La célèbre agence de notation financière Moody’s a déclassé la note de la Chine suite au ralentissement de la croissance nationale et à l’augmentation exponentielle de son endettement. Cette rétrogradation est une première pour l’Empire du Milieu depuis 1989.

Certes la Chine a fait un gigantesque bond économique ces trente dernières années, et tous les « prophètes » de l’économie ont toujours pris soin de mettre en garde contre l’ogre chinois qui s’apprêtait à « bouffer » tout le reste de la terre du jour au lendemain… mais il est également de notoriété publique que ce formidable développement a ses propres faiblesses, ses pieds d’argile, des pans entiers d’instabilité économique, de toxicité financière qui pourraient porter un coup fatal à l’Empire du Milieu par le biais d’une crise incontrôlable. Envolée des dette, bulle immobilière (les « villes neuves » aux chantiers permanents mais toujours inhabitées -le seront-elles un jour?- pullulent), shadow banking, et maintien d’entreprises publiques lénifiantes qui auraient fermées depuis des années si elles n’appartenaient pas à l’Etat… Ces risques à fort potentiel inquiètent, à raison, et cette inquiétude s’est manifestée via Moody’s qui a dégradé l’appréciation qu’elle porte sur la solidité de la dette souveraine chinoise, la dette émise par l’Etat chinois.

Une première en 30 ans

Jusque là, la note de la Chine était de « A1 », la quatrième meilleure note possible sur une grille en comportant 21, et désormais elle est de « AA3 », cinquième meilleure place.
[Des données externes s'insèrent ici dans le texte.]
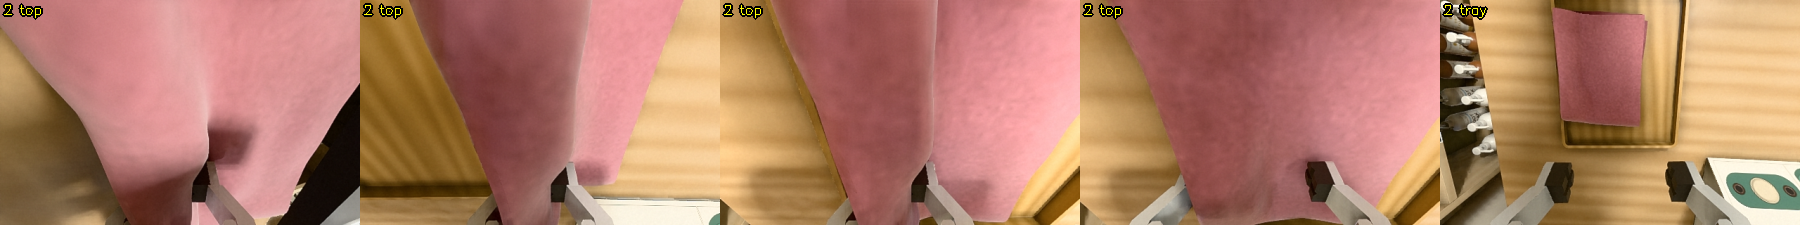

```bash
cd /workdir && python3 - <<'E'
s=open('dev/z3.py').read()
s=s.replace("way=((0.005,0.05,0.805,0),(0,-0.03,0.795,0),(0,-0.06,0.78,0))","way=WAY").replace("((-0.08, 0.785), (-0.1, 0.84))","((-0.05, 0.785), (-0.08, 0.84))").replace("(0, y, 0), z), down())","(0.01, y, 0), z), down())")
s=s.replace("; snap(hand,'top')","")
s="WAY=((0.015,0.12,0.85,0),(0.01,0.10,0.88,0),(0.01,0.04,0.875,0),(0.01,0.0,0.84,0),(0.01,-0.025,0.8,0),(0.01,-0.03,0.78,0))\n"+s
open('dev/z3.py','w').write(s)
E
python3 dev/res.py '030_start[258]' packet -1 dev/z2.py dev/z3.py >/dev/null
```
Pour comparaison la France, qui a longtemps été évaluée avec la meilleure note « AAA » jusqu’en 2012, détient la troisième meilleure note « AA ». On pourrait supposer que cette rétrogradation chinoise soit sans gravité, tel un élève habitué aux A+ qui un jour se verrait attribuer un A-, mais la Chine n’avait pas vu sa note bouger depuis 1989 et les évènements de la place Tian’anmen. Preuve que la situation économique actuelle n’est donc pas totalement sereine, et qu’il est sans doute préférables de le faire savoir aux investisseurs étrangers.

Pékin n’apprécie pas cette réévaluation

Preuve aussi que cette dégradation est significative et impactante, les autorités chinoises n’ont pas tardé à faire savoir leur mécontentement et ont critiqué une méthodologie jugée inappropriée de la part de l’agence de notation. Mais Moody’s confirme son évaluation : « La solidité financière de la Chine va s’éroder ces prochaines années, avec une dette déjà très importante qui continue d’augmenter et une croissance qui ralentit ».

Les autorités chinoises ont, selon l’agence, pris de bien mauvaises habitudes pour maintenir un taux de croissance qui décline année après année en encourageant de façon excessive l’octroi de crédit. De plus les diminutions des dépenses d’investissement, la baisse de la population active et le ralentissement des gains de productivité sont autant de constats alarmants qui ne feront que faire fondre un peu plus un taux de croissance national qui est passé de 10,6% du PIB en 2010 à 6,7% en 2016 et est estimé à 5% du PIB dans les cinq prochaines années.

Ne vendons pas la peau du « Dragon chinois» avant que celui-ci n’ait joué toutes ses cartes

Bien entendu la dette chinoise va continuer de s’aggraver, en partie à cause des politiques conciliantes et généreuses mises en place. Rappelons que les créances totales de l’Etat, des provinces, des entreprises publiques, des ménages sont à plus de 250% du PIB, ce qui fait dire aux analystes de Moody’s que certes, ce niveau d’endettement est constaté dans d’autres pays, mais des pays avec des marchés financiers plus importants et des institutions plus solides que celles de la Chine, et donc des pays mieux armés pour rembourser leur dette et « gérer » une crise potentielle et contagieuse. Est-ce que la prochaine crise économique mondiale viendra de Chine ? C’est justement cette éventualité qui résonne dans le crâne de bon nombre d’analystes.

Cela dit, si l’agence de notation ne l’a rétrogradé que d’une place c’est que la Chine garde toujours dans sa manche divers atouts pour rééquilibrer la balance. Les plus rassurants de ces atouts : un taux d’épargne des ménages idéalement élevé puisqu’il atteint les 40 % des revenus, donc de l’argent réinvestit localement et capable de rembourser de nouvelles dettes ; trois mille milliards de réserves de change de la banque centrale ; ou encore une dette extérieure, qui peut-être remboursée en d’autres devises que le Yuan, qui ne représente que 12,7% du PIB.